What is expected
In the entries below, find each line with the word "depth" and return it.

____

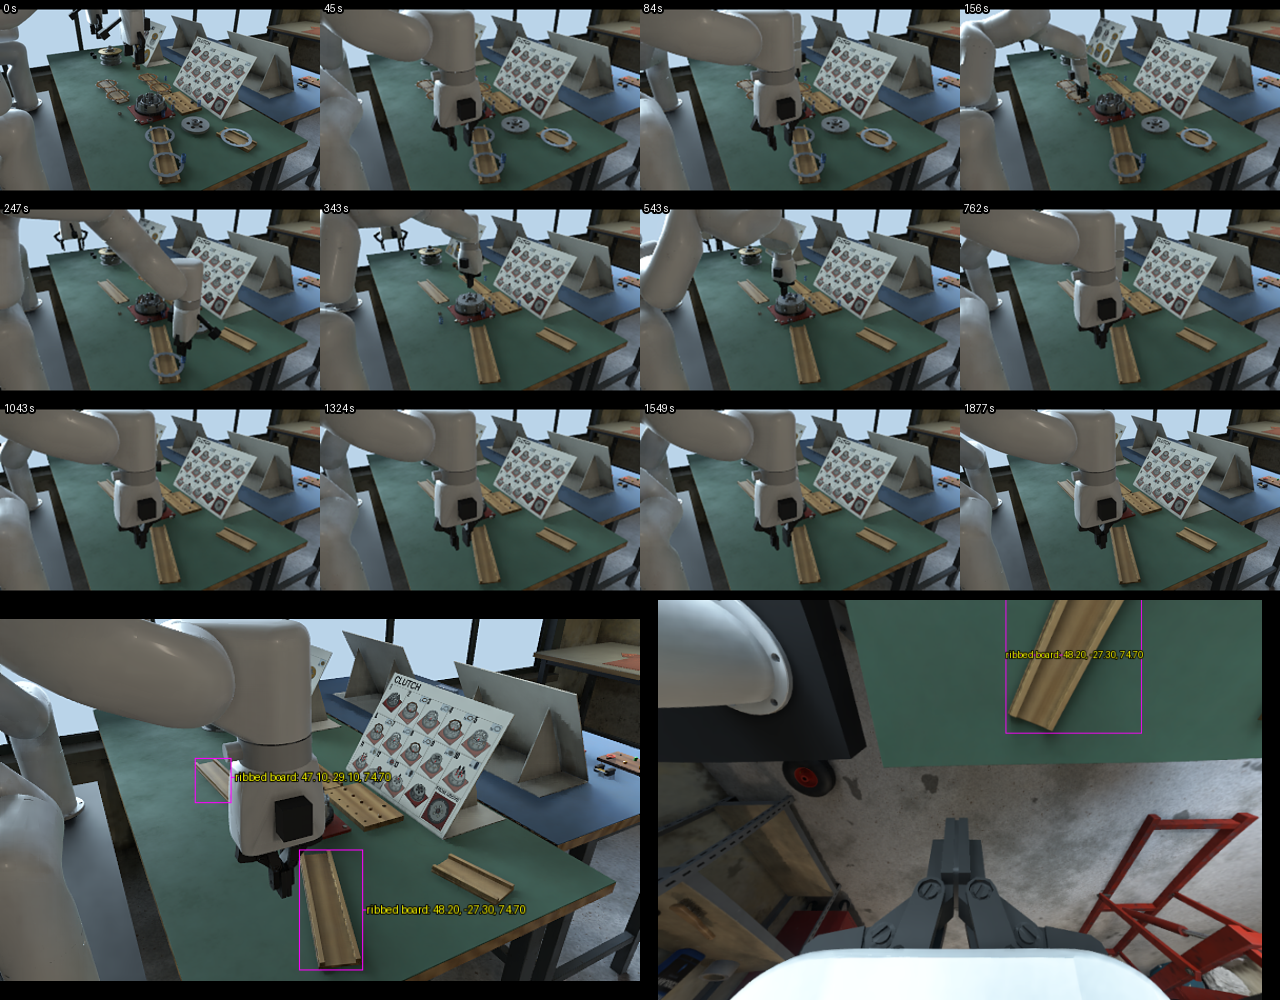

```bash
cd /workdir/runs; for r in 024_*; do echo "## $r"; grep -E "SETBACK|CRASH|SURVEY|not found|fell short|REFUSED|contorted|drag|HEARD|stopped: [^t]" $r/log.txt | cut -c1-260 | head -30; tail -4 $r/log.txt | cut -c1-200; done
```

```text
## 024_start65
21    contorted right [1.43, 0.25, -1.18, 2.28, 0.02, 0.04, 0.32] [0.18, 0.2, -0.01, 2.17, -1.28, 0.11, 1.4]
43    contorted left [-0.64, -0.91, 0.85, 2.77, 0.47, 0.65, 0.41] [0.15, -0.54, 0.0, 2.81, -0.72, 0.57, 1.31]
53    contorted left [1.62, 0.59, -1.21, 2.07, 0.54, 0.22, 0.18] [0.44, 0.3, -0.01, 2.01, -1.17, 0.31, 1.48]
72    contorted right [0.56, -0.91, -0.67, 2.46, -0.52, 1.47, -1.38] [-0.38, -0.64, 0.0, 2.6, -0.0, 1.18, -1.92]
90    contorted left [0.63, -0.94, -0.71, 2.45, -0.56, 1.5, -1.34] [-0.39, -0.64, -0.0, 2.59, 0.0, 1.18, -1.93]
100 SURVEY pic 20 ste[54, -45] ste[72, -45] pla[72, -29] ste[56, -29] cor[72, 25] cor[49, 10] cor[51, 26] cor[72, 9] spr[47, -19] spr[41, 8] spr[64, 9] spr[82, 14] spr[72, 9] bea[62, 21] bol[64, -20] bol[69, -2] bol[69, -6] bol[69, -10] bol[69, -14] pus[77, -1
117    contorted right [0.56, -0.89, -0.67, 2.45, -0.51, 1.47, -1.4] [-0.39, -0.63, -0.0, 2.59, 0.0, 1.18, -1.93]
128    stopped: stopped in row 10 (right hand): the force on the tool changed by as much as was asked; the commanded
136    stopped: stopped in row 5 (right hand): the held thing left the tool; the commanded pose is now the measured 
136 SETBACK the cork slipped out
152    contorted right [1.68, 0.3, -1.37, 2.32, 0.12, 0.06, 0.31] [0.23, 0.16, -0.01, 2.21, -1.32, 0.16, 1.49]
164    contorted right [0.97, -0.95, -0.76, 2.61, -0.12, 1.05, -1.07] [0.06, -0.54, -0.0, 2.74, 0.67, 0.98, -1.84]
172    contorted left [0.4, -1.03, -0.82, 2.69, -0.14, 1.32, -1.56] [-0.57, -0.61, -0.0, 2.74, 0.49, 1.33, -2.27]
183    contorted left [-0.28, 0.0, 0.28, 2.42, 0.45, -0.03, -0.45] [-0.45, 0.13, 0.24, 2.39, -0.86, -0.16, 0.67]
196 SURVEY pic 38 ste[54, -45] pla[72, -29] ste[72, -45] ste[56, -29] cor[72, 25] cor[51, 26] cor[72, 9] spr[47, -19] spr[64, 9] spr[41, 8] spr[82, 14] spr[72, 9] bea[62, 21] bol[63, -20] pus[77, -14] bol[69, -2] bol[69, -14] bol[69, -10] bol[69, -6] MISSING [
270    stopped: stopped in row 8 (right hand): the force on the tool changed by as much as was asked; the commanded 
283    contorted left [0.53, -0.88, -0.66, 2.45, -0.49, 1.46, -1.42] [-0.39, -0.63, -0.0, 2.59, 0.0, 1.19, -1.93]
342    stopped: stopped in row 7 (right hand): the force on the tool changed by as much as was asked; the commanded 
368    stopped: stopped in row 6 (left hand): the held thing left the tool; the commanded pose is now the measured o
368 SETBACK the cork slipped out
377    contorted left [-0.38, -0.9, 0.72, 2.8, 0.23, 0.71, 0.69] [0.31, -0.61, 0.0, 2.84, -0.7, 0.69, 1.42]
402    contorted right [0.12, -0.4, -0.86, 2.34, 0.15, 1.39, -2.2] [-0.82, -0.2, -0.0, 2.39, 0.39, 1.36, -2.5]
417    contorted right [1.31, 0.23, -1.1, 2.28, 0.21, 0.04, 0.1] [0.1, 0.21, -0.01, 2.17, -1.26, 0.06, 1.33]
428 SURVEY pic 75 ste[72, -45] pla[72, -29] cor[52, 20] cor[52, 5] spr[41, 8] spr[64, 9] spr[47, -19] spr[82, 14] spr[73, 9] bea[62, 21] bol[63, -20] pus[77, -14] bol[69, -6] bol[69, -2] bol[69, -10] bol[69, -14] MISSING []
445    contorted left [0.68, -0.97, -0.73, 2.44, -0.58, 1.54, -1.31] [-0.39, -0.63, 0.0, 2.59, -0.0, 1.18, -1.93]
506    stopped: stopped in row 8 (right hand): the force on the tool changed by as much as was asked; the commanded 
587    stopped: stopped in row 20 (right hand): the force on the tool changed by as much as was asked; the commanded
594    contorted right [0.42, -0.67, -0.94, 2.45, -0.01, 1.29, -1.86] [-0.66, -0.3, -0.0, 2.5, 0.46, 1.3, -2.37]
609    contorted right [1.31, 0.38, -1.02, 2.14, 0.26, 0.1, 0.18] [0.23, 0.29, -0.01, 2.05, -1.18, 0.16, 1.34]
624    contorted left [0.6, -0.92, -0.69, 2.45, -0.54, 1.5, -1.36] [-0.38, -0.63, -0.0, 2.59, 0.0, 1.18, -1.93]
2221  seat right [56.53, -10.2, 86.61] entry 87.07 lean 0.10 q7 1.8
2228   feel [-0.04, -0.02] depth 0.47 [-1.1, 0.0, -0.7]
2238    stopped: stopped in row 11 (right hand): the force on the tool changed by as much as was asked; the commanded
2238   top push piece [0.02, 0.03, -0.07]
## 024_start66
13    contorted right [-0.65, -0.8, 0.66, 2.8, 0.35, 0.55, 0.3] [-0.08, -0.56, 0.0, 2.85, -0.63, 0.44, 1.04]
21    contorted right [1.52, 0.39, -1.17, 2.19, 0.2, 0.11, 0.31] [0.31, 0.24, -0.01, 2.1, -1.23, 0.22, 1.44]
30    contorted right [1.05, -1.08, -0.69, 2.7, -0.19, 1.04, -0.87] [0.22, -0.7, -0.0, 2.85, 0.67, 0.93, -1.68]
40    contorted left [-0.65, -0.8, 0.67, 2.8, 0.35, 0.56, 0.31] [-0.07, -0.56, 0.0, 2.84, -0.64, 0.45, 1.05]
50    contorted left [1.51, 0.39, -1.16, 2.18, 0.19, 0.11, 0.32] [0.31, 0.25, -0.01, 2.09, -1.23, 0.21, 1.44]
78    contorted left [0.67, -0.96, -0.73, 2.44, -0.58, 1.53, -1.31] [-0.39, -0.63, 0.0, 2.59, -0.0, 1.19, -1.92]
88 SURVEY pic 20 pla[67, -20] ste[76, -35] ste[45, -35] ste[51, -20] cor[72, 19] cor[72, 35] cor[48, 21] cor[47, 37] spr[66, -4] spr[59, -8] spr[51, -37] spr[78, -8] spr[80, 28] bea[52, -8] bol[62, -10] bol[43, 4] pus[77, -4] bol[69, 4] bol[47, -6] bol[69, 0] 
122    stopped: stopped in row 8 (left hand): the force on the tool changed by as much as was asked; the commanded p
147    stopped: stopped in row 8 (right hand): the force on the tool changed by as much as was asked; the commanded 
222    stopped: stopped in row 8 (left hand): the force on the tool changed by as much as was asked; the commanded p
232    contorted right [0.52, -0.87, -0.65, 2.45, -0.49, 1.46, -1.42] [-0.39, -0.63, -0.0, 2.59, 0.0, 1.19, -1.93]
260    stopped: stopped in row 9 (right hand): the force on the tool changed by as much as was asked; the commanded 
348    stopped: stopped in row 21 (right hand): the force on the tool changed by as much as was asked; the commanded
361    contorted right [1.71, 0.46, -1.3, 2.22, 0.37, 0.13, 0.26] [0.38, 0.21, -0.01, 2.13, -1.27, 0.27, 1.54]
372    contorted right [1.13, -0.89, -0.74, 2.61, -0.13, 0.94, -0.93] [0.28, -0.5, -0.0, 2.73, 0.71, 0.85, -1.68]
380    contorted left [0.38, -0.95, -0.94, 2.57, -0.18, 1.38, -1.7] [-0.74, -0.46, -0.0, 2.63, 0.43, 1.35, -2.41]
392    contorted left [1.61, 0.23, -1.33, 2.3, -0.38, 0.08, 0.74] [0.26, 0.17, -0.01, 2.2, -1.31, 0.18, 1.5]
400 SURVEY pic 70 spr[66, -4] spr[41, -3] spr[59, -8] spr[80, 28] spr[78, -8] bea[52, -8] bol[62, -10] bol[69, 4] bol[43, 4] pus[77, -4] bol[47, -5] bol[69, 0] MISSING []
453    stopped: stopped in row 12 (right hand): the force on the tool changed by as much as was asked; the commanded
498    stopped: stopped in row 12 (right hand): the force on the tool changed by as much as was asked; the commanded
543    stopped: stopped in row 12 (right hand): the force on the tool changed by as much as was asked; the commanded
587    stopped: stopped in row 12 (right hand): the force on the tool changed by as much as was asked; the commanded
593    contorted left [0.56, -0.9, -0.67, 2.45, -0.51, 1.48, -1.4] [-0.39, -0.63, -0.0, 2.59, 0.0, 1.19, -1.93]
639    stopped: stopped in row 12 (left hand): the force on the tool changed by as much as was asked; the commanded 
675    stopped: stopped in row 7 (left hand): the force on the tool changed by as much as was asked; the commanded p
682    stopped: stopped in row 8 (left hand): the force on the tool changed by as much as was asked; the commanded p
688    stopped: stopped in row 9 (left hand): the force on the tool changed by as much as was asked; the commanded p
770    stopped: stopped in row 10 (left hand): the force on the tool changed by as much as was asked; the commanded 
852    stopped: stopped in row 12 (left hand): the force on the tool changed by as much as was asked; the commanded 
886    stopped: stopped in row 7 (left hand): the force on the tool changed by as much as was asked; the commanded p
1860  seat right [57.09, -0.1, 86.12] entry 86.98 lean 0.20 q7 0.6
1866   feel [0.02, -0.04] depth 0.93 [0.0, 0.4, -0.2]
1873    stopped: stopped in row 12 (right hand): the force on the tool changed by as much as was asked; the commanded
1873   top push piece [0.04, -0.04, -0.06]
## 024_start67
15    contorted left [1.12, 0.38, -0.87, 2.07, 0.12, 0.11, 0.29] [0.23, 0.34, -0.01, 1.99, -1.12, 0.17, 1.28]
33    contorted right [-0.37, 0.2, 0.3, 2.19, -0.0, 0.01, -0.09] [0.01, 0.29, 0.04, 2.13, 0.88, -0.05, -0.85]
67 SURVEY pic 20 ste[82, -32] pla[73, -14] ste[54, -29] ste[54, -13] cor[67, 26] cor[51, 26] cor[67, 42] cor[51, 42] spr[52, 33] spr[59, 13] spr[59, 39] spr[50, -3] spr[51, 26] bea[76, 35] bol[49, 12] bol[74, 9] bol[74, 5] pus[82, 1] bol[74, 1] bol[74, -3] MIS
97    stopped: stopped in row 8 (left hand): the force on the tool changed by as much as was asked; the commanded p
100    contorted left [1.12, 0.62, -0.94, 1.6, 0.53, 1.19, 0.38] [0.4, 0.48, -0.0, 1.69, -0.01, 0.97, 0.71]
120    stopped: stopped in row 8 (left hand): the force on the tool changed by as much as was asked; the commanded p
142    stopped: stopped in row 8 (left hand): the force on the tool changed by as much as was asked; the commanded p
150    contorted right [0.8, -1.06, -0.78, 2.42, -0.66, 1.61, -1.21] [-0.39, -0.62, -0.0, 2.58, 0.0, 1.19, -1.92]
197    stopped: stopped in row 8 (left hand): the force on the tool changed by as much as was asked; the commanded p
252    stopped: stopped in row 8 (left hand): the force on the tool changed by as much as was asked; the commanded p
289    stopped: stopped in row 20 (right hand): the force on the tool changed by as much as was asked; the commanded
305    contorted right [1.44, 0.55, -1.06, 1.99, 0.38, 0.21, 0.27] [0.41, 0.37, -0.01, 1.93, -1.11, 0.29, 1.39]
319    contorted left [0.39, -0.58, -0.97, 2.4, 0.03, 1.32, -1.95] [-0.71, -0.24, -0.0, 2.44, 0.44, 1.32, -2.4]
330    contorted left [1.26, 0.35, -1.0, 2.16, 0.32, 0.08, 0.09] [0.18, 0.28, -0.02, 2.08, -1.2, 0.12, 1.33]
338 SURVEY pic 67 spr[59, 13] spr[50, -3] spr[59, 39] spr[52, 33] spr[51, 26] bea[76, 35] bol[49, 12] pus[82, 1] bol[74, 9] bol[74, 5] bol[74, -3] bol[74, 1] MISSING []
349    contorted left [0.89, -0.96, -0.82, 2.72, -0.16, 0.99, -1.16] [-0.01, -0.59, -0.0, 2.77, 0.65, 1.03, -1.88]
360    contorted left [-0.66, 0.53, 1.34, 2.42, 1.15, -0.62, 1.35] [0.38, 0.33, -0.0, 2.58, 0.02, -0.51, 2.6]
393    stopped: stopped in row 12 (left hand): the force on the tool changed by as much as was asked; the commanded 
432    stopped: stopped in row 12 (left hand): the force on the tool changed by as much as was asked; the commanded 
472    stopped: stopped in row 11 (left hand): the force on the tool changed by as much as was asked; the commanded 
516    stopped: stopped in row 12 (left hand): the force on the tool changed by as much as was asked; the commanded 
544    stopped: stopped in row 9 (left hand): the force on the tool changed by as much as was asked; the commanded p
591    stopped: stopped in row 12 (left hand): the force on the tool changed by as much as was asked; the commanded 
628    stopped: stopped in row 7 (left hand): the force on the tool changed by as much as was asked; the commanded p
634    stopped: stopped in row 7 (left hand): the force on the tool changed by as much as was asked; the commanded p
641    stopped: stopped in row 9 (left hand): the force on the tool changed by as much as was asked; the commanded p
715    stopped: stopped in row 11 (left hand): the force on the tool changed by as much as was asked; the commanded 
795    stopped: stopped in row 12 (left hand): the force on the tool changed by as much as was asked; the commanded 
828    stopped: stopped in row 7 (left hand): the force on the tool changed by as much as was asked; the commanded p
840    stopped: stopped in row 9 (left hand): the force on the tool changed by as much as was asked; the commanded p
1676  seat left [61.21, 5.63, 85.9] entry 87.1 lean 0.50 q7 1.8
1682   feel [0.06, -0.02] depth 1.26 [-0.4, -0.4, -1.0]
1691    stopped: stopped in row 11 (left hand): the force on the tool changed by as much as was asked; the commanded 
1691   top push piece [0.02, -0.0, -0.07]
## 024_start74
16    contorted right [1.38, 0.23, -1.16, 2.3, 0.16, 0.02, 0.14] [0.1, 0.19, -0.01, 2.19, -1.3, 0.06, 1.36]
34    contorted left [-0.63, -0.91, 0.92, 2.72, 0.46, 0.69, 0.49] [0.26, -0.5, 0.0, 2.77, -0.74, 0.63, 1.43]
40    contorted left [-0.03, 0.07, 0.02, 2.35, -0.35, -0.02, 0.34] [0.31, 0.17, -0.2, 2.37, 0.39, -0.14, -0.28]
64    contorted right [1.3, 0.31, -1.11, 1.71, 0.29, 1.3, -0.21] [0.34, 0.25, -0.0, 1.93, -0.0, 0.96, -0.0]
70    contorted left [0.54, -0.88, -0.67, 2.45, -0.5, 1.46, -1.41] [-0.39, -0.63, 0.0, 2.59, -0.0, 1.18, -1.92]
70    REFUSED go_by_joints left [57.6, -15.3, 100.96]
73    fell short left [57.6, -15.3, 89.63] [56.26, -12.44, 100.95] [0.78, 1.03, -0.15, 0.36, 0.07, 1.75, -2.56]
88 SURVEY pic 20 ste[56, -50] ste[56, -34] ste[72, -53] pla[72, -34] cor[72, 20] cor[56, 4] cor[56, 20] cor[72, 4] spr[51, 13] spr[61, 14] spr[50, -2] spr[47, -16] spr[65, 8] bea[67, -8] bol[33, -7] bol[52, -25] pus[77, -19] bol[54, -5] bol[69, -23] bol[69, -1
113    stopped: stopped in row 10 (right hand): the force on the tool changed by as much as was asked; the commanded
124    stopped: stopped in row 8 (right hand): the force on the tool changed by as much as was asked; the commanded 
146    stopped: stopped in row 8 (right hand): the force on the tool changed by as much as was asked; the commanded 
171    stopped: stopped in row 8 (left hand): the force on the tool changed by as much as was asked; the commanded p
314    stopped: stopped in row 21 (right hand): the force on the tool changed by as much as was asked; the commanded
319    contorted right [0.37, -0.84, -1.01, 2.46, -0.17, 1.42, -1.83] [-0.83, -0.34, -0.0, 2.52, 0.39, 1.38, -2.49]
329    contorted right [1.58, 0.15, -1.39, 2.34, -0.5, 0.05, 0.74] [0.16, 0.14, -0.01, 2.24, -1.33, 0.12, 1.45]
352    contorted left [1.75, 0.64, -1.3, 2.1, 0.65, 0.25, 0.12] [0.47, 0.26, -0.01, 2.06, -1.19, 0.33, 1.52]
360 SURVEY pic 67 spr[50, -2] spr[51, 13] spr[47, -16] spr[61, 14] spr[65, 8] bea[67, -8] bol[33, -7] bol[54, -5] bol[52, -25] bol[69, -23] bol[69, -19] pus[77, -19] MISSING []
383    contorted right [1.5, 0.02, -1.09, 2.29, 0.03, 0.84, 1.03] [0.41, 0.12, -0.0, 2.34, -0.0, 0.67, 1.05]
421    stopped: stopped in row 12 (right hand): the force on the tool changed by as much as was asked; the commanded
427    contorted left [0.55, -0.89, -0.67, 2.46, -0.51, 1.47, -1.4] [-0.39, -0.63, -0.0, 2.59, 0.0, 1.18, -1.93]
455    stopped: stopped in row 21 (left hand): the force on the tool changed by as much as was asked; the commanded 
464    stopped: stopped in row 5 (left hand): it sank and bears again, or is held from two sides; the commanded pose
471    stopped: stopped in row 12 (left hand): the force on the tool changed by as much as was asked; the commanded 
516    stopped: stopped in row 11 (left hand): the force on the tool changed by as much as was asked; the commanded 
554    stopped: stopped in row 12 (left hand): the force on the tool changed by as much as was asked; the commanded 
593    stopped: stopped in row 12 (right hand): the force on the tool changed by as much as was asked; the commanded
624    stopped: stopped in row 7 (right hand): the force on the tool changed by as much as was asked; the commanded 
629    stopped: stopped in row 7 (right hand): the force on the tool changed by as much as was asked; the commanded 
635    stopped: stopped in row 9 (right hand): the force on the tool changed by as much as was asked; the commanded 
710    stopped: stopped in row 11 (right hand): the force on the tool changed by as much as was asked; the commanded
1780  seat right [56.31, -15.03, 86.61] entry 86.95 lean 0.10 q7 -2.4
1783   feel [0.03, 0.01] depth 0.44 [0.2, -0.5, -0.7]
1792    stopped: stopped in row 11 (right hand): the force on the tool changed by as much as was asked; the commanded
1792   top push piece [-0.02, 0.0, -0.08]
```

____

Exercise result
2228   feel [-0.04, -0.02] depth 0.47 [-1.1, 0.0, -0.7]
1866   feel [0.02, -0.04] depth 0.93 [0.0, 0.4, -0.2]
1682   feel [0.06, -0.02] depth 1.26 [-0.4, -0.4, -1.0]
1783   feel [0.03, 0.01] depth 0.44 [0.2, -0.5, -0.7]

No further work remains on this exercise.